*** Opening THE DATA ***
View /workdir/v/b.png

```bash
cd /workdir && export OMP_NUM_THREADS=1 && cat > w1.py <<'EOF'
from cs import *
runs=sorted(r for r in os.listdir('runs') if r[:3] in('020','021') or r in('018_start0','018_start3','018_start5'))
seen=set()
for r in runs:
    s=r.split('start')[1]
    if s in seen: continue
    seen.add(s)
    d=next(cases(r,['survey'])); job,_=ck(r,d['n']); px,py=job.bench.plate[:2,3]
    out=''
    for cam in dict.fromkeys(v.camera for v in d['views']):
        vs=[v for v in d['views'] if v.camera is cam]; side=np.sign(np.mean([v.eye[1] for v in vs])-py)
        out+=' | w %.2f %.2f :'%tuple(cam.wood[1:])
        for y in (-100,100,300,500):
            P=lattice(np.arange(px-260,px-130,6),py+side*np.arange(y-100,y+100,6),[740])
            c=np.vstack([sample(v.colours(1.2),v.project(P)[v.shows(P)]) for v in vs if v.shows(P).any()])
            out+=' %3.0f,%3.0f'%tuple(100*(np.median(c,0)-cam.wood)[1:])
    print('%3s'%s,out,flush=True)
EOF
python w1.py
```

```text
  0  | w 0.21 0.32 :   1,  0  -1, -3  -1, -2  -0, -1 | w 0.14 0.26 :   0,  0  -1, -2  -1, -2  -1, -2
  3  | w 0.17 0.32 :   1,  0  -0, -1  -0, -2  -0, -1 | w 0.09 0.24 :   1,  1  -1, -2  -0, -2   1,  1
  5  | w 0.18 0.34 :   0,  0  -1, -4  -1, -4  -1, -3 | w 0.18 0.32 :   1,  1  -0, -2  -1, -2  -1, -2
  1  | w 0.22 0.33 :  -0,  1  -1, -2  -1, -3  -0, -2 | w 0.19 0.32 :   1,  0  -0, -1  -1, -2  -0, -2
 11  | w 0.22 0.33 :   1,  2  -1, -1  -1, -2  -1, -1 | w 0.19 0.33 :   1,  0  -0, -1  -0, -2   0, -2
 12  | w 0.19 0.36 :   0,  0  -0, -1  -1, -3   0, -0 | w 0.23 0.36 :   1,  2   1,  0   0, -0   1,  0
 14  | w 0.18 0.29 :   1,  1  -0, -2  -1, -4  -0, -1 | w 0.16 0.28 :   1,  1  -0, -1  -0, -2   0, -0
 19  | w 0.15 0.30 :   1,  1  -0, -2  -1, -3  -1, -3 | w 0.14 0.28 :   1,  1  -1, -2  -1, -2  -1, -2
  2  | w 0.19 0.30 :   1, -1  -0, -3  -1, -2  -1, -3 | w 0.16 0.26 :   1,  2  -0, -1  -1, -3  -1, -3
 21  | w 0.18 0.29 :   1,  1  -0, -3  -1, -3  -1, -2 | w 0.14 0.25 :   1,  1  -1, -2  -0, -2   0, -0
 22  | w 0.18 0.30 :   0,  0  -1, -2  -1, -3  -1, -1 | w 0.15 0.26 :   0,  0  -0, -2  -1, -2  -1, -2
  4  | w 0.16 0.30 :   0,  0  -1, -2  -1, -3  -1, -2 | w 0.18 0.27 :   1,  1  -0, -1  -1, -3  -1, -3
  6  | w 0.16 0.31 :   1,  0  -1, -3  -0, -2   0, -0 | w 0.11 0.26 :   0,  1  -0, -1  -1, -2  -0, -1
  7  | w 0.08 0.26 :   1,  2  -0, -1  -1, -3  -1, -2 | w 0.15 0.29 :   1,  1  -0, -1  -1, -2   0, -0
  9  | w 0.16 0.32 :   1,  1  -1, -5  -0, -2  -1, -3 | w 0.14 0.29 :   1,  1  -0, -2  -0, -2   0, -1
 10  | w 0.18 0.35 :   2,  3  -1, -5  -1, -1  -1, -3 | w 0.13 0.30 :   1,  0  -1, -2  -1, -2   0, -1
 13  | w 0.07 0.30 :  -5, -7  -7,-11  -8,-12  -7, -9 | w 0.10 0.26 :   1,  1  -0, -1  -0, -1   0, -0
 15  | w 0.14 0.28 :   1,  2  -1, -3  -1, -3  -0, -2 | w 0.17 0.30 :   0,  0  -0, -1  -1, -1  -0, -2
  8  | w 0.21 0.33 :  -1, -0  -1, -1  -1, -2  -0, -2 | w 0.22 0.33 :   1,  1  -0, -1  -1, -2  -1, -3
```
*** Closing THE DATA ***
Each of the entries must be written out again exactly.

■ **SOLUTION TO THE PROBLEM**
View /workdir/v/b.png

```bash
cd /workdir && export OMP_NUM_THREADS=1 && cat > w1.py <<'EOF'
from cs import *
runs=sorted(r for r in os.listdir('runs') if r[:3] in('020','021') or r in('018_start0','018_start3','018_start5'))
seen=set()
for r in runs:
    s=r.split('start')[1]
    if s in seen: continue
    seen.add(s)
    d=next(cases(r,['survey'])); job,_=ck(r,d['n']); px,py=job.bench.plate[:2,3]
    out=''
    for cam in dict.fromkeys(v.camera for v in d['views']):
        vs=[v for v in d['views'] if v.camera is cam]; side=np.sign(np.mean([v.eye[1] for v in vs])-py)
        out+=' | w %.2f %.2f :'%tuple(cam.wood[1:])
        for y in (-100,100,300,500):
            P=lattice(np.arange(px-260,px-130,6),py+side*np.arange(y-100,y+100,6),[740])
            c=np.vstack([sample(v.colours(1.2),v.project(P)[v.shows(P)]) for v in vs if v.shows(P).any()])
            out+=' %3.0f,%3.0f'%tuple(100*(np.median(c,0)-cam.wood)[1:])
    print('%3s'%s,out,flush=True)
EOF
python w1.py
```

```text
  0  | w 0.21 0.32 :   1,  0  -1, -3  -1, -2  -0, -1 | w 0.14 0.26 :   0,  0  -1, -2  -1, -2  -1, -2
  3  | w 0.17 0.32 :   1,  0  -0, -1  -0, -2  -0, -1 | w 0.09 0.24 :   1,  1  -1, -2  -0, -2   1,  1
  5  | w 0.18 0.34 :   0,  0  -1, -4  -1, -4  -1, -3 | w 0.18 0.32 :   1,  1  -0, -2  -1, -2  -1, -2
  1  | w 0.22 0.33 :  -0,  1  -1, -2  -1, -3  -0, -2 | w 0.19 0.32 :   1,  0  -0, -1  -1, -2  -0, -2
 11  | w 0.22 0.33 :   1,  2  -1, -1  -1, -2  -1, -1 | w 0.19 0.33 :   1,  0  -0, -1  -0, -2   0, -2
 12  | w 0.19 0.36 :   0,  0  -0, -1  -1, -3   0, -0 | w 0.23 0.36 :   1,  2   1,  0   0, -0   1,  0
 14  | w 0.18 0.29 :   1,  1  -0, -2  -1, -4  -0, -1 | w 0.16 0.28 :   1,  1  -0, -1  -0, -2   0, -0
 19  | w 0.15 0.30 :   1,  1  -0, -2  -1, -3  -1, -3 | w 0.14 0.28 :   1,  1  -1, -2  -1, -2  -1, -2
  2  | w 0.19 0.30 :   1, -1  -0, -3  -1, -2  -1, -3 | w 0.16 0.26 :   1,  2  -0, -1  -1, -3  -1, -3
 21  | w 0.18 0.29 :   1,  1  -0, -3  -1, -3  -1, -2 | w 0.14 0.25 :   1,  1  -1, -2  -0, -2   0, -0
 22  | w 0.18 0.30 :   0,  0  -1, -2  -1, -3  -1, -1 | w 0.15 0.26 :   0,  0  -0, -2  -1, -2  -1, -2
  4  | w 0.16 0.30 :   0,  0  -1, -2  -1, -3  -1, -2 | w 0.18 0.27 :   1,  1  -0, -1  -1, -3  -1, -3
  6  | w 0.16 0.31 :   1,  0  -1, -3  -0, -2   0, -0 | w 0.11 0.26 :   0,  1  -0, -1  -1, -2  -0, -1
  7  | w 0.08 0.26 :   1,  2  -0, -1  -1, -3  -1, -2 | w 0.15 0.29 :   1,  1  -0, -1  -1, -2   0, -0
  9  | w 0.16 0.32 :   1,  1  -1, -5  -0, -2  -1, -3 | w 0.14 0.29 :   1,  1  -0, -2  -0, -2   0, -1
 10  | w 0.18 0.35 :   2,  3  -1, -5  -1, -1  -1, -3 | w 0.13 0.30 :   1,  0  -1, -2  -1, -2   0, -1
 13  | w 0.07 0.30 :  -5, -7  -7,-11  -8,-12  -7, -9 | w 0.10 0.26 :   1,  1  -0, -1  -0, -1   0, -0
 15  | w 0.14 0.28 :   1,  2  -1, -3  -1, -3  -0, -2 | w 0.17 0.30 :   0,  0  -0, -1  -1, -1  -0, -2
  8  | w 0.21 0.33 :  -1, -0  -1, -1  -1, -2  -0, -2 | w 0.22 0.33 :   1,  1  -0, -1  -1, -2  -1, -3
```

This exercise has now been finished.